Ethereum (or other Proof-of-Stake alternates)

Ethereum is having a fantastic year. Thousands of decentralized finance (Defi) apps are being built on Ethereum. It is programmable money unlike Bitcoin. It does consume energy since it’s also a POW asset, but will soon be a proof of stake asset with ETH2.0 (beaconchain for which is already live). Hence, in the future Ethereum will be consuming <1% of the Bitcoin’s energy. It will also have a deflationary/reducing supply after EIP1559 which will be implemented in the next quarter this year. In short, Ethereum has a fantastic narrative going on right now. It is often dubbed as “ultra-sound money” these days.

ETH2.0 will come with many of the pros of Bitcoin (store of value, deflationary, limited supply) and will also be consuming less than 1% of Bitcoin’s energy.

However, POS is still a lesser-proven alternate to POW. There is a lot of criticism on it by POW-proponents. One of which is that Bitcoin is protected by “external costs” in the form of energy. Ethereum 2.0 will be protected by staked Ethers hence the protection will come from within the network which is akin to a snake eating it’s own tail.

I like Ethereum. And I like Bitcoin. But I don’t understand Doge. It offers no value and it solves none of the problems. If Elon had to pick a crypto that was envoirment friendly, he could have just gone ahead with Ethereum. He seems to like it anyway.

Libra Vs Bitcoin

The optimist in me loves Bitcoin despite its many shortcomings. I don’t think Bitcoin will ever be as popularly used as Libra or another stablecoin payment system. Despite that, the optimist in me suggests Bitcoin is a great buy.

The realist in me recognizes how powerful Libra could be. For those of you who don’t know what Libra is, it’s a collateralized crypto-payment project by Facebook. Libra plans to offer basket of stablecoins like USD, EUR & GBP.

Here’s an intro video of the Libra Project.

There are many collateralized stablecoins already out there in the market so Libra isn’t planning to do something that isn’t done before. However the unique thing about Facebook is that whatever they do, they can plug and play that to 2.5 billion users.

Libra’s Advantages

Facebook demos that they will make sending money as simple as sending emojis with features to do so built right within the Facebook’s family of apps. Libra’s unique proposition in comparison to other available options is users and ease of use.

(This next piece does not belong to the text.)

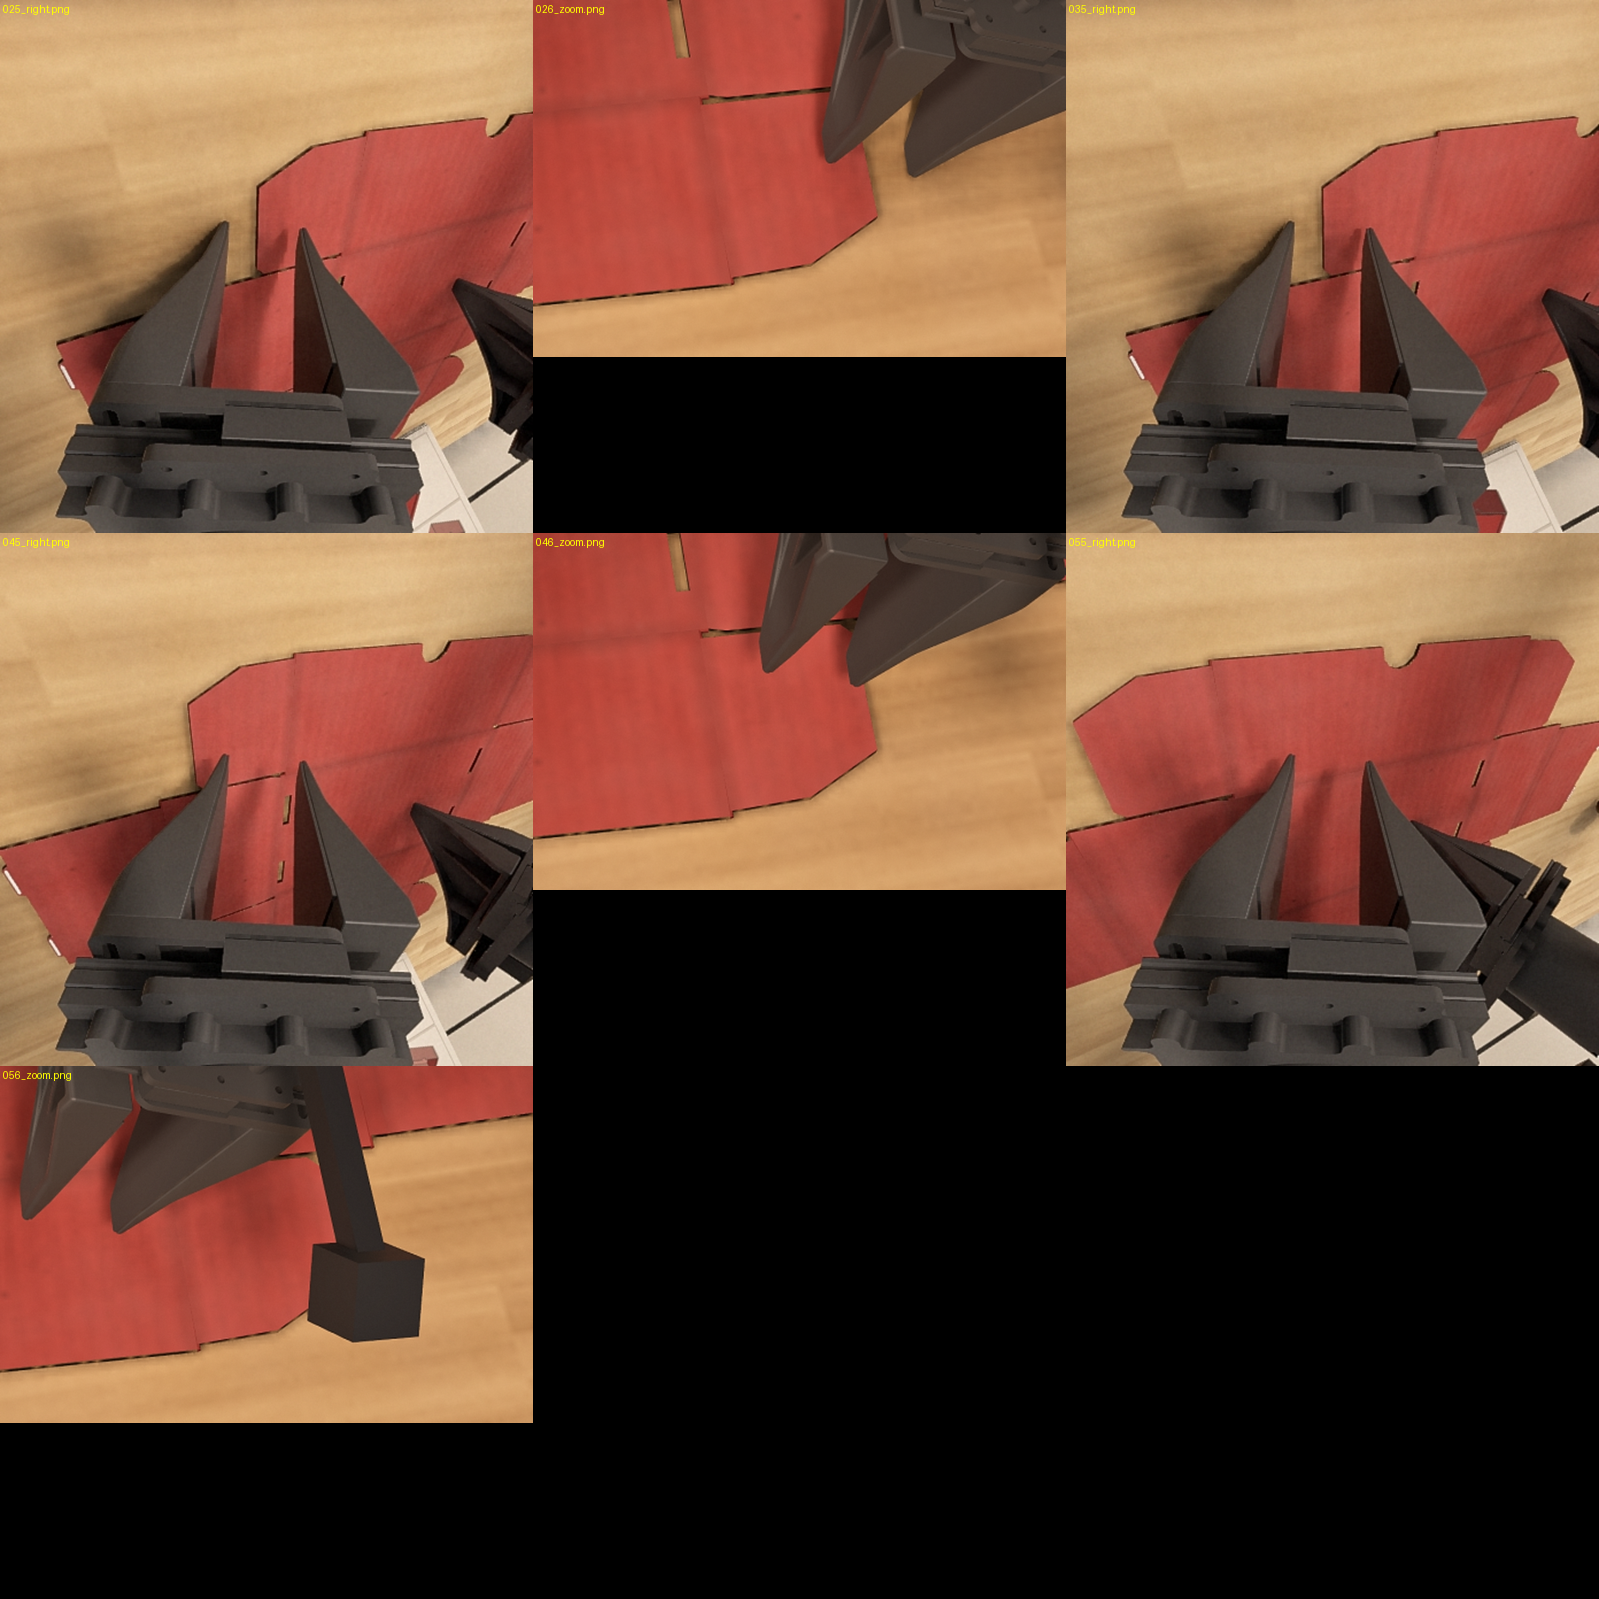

Libra or other stablecoins have several advantages over Bitcoin. The crypto-assets will be fully collateralized and backed by fiat currencies. The crypto-assets will be stable in value and the transactions would be really fast.

.. But Money Is Already Digital?

However, if you think about it, money is already digital. When you pay with your debit and credit cards, or you send money using your bank, or through PayPal, you’re passing value digitally. Money has been digital long before Bitcoin or any crypto-assets.

Digital is generally the opposite of anonymous and censorship-resistant. When you say digital, the information about your money is hosted on someone’s server. Who ever controls the server can see what you do with your money and can intervene, reverse or block actions that you may take with your money.

Cash in comparison is not digital but anonymous and censorship-resistant.

Bitcoin’s Advantages

Bitcoin’s # 1 strength is seldom talked about. It is the finite supply of Bitcoin which makes it deflationary in nature instead of inflationary which USD and all its digital variants including stablecoins & Libra are. The second most important feature is that Bitcoin is censorship-resistant because it is decentralized with no central control. The third one about anonymity could be argued upon. It does an OK job at being anonymous but since the ledger is out in the public, it isn’t fully anonymous.

Conclusion

The feature of stablecoins being stable like USD or EUR is not just a feature, it’s also a bug. One of the biggest disadvantages of money as we know it is that you can’t just hold on to money without losing value. You’re forced to have your money invested in real-estate, stocks & bonds for it to not lose value. Bitcoin as a money is designed to be free forever from the central bank’s control over the money’s supply and its movement. Because of this Bitcoin is designed to grow in value and hence it can not be stable.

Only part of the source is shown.